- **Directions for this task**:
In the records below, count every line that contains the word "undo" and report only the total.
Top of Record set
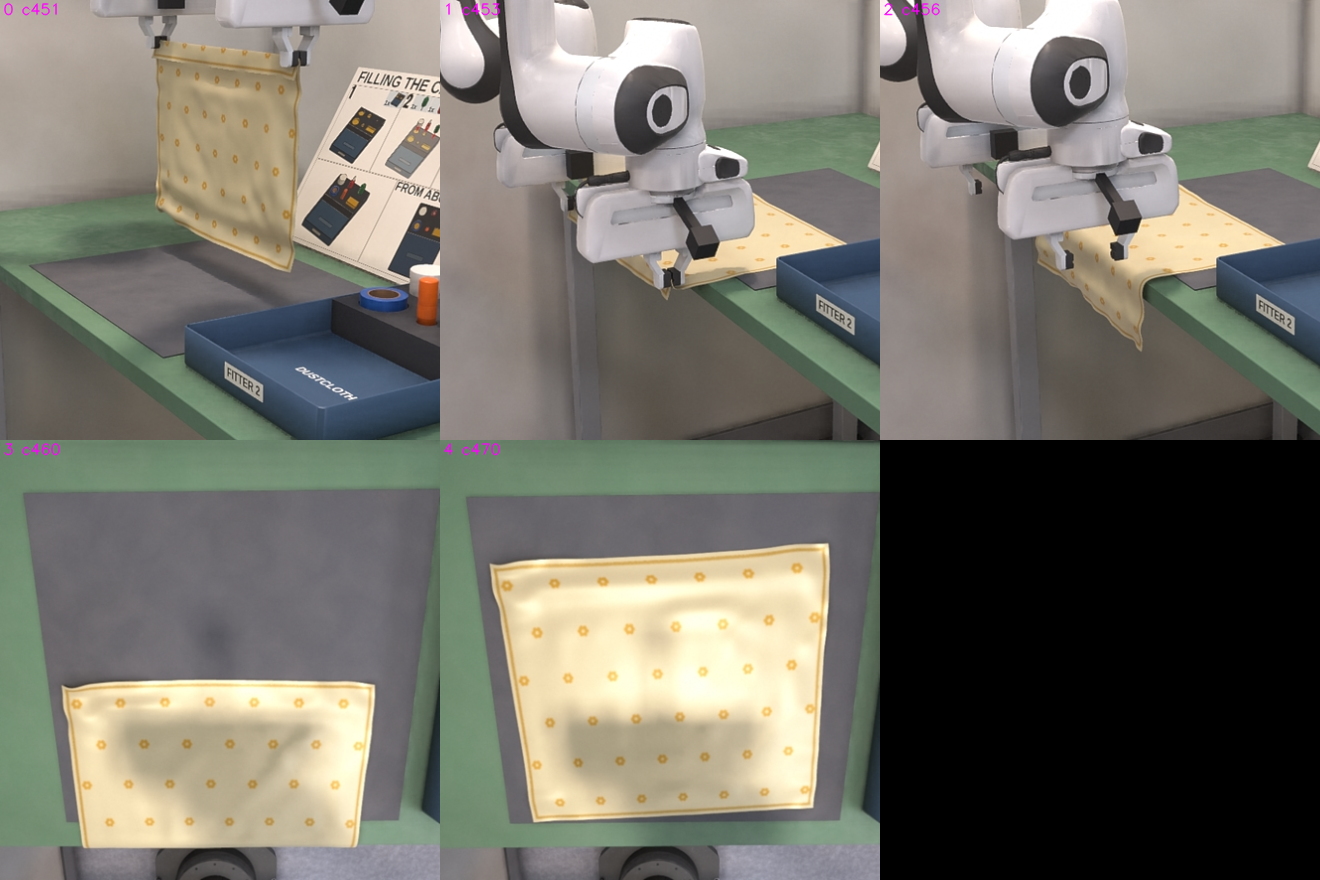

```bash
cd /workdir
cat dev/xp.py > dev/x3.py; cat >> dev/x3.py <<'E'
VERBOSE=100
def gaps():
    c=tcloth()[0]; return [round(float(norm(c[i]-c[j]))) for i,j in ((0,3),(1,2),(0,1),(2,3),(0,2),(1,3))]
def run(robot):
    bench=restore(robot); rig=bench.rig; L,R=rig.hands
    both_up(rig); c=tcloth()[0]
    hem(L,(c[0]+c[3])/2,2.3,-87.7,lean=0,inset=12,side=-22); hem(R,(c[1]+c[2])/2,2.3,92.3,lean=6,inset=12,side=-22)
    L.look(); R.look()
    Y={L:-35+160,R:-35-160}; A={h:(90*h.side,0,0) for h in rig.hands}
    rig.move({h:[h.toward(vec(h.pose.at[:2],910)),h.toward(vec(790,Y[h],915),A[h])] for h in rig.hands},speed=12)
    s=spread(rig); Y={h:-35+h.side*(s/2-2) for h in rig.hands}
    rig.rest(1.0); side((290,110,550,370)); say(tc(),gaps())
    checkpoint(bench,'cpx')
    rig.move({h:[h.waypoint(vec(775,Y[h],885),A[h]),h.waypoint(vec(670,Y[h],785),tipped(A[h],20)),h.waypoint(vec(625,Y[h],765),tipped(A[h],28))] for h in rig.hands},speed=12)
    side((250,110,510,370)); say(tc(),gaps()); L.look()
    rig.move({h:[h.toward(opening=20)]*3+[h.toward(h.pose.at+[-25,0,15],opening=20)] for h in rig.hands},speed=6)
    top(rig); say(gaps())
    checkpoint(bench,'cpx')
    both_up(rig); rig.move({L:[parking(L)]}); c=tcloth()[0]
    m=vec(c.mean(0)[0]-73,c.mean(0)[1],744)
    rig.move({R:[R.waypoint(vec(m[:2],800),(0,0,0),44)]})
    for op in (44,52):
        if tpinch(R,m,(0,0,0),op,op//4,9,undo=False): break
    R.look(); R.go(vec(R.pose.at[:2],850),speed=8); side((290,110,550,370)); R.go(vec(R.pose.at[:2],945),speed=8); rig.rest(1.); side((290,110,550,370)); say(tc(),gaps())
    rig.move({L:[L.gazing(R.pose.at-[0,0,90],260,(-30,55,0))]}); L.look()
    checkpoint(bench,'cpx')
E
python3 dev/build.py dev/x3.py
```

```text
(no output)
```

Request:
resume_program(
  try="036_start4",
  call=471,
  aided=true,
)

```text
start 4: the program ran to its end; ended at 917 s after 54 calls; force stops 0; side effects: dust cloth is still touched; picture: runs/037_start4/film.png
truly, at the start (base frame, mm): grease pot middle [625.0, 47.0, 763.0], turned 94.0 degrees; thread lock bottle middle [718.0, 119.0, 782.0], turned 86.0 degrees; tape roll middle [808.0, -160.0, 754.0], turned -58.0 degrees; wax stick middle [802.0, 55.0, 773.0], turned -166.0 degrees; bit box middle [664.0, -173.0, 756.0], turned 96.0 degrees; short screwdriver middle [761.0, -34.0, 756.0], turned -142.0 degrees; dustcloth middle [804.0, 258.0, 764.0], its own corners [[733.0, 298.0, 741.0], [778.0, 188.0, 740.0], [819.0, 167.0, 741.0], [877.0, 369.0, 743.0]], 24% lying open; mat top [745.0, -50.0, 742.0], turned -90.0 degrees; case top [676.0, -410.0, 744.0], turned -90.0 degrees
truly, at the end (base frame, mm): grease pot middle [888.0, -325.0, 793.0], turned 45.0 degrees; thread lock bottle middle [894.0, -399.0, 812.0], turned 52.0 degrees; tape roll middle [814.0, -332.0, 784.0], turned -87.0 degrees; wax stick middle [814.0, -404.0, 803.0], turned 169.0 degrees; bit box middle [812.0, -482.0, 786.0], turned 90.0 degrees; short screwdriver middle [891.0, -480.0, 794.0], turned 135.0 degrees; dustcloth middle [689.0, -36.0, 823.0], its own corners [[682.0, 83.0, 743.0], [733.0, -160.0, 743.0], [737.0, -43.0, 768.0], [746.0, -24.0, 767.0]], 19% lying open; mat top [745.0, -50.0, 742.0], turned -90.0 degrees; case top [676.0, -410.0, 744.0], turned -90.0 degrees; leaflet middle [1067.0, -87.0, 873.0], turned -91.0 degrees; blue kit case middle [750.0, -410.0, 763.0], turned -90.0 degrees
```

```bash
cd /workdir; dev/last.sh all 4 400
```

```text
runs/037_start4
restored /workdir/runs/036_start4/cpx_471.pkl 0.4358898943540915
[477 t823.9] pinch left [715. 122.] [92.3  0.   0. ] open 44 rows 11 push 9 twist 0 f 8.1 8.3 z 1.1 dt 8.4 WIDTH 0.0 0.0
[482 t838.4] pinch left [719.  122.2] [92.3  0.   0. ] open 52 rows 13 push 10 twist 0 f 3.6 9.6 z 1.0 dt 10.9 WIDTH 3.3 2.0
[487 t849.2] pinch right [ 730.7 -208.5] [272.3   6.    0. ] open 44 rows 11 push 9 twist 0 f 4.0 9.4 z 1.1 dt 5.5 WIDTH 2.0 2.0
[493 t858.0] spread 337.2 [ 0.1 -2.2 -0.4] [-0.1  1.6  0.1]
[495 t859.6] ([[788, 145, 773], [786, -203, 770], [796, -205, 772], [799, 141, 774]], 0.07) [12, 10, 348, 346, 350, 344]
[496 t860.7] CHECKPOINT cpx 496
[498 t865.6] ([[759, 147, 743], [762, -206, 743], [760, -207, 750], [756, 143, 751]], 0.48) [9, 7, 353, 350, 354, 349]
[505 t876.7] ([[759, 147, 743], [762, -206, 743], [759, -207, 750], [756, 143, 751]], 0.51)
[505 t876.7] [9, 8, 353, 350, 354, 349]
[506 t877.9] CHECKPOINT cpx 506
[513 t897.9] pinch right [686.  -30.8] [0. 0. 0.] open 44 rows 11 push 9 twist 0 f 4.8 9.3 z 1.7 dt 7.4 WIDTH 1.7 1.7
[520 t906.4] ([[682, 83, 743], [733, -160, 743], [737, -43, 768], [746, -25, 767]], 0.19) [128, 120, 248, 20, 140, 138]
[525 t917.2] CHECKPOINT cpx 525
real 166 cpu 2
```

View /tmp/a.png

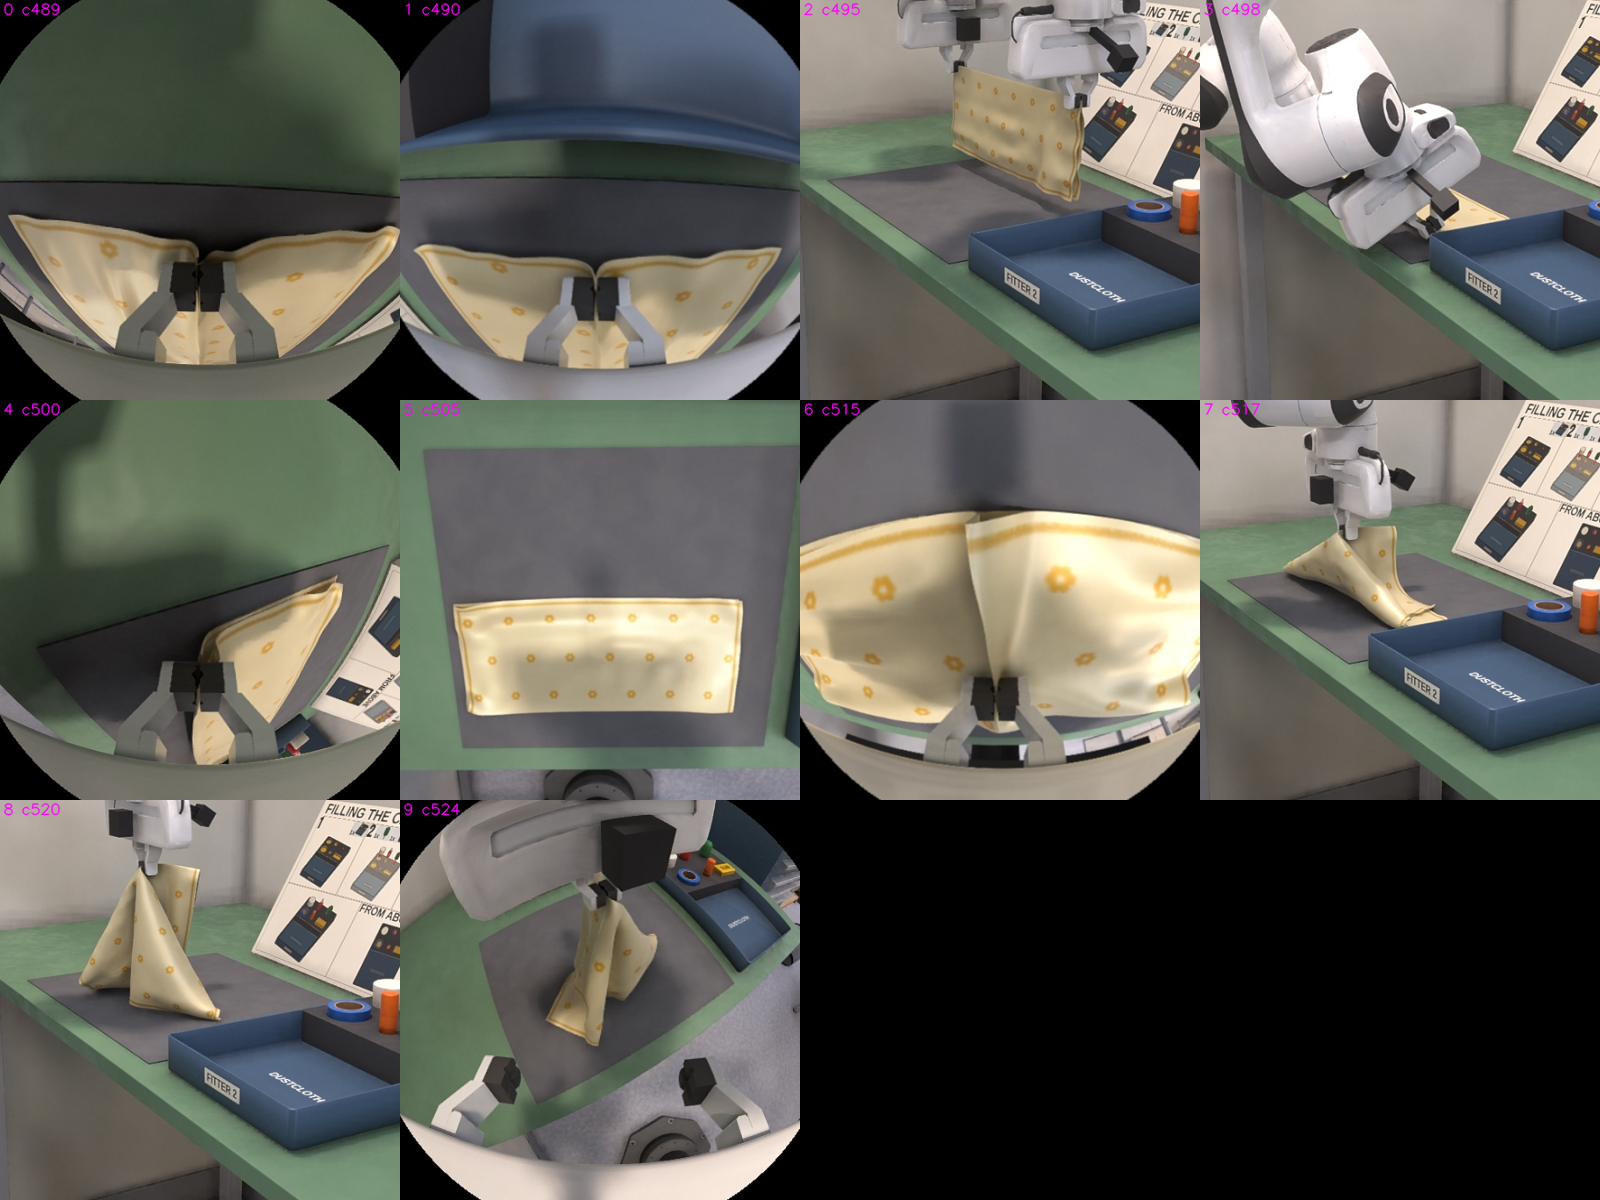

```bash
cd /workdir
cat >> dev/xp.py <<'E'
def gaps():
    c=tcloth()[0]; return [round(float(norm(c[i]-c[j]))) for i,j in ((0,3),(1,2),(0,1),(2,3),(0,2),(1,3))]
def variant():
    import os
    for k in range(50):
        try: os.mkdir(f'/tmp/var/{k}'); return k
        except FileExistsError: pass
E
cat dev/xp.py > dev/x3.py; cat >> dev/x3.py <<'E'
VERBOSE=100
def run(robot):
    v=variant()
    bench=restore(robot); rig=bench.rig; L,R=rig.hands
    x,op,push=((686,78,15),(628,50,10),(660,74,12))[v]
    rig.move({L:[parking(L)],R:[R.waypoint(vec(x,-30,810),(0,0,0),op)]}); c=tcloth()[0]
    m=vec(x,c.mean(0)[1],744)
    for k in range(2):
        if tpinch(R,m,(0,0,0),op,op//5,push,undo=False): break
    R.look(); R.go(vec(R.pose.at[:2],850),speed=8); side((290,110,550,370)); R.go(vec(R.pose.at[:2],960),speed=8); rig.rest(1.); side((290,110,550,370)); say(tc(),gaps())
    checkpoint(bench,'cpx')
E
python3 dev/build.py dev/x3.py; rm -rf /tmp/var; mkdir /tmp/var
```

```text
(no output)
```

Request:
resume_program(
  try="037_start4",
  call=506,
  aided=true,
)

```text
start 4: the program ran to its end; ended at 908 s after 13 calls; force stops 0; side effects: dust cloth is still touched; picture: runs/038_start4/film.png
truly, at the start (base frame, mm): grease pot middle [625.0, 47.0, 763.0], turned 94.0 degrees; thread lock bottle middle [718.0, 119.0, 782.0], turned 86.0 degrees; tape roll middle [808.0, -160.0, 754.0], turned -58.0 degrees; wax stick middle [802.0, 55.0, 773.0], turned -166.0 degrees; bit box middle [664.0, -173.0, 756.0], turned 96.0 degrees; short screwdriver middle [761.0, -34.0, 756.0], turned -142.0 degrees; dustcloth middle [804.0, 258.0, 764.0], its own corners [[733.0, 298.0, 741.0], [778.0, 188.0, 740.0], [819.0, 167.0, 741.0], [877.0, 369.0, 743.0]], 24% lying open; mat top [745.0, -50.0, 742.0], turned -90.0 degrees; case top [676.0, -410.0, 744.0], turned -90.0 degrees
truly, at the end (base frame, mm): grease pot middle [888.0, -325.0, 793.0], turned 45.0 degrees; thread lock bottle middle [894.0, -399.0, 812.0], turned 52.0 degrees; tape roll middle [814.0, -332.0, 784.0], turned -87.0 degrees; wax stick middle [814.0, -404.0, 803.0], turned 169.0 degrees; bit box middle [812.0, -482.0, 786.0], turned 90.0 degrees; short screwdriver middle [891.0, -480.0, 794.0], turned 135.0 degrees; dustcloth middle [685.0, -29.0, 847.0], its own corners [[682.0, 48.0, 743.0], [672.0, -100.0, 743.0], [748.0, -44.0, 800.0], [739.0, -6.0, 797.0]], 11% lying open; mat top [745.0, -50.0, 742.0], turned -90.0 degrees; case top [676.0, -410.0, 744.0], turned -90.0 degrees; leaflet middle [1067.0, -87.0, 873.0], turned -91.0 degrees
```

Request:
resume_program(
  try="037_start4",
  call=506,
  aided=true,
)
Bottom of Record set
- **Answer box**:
2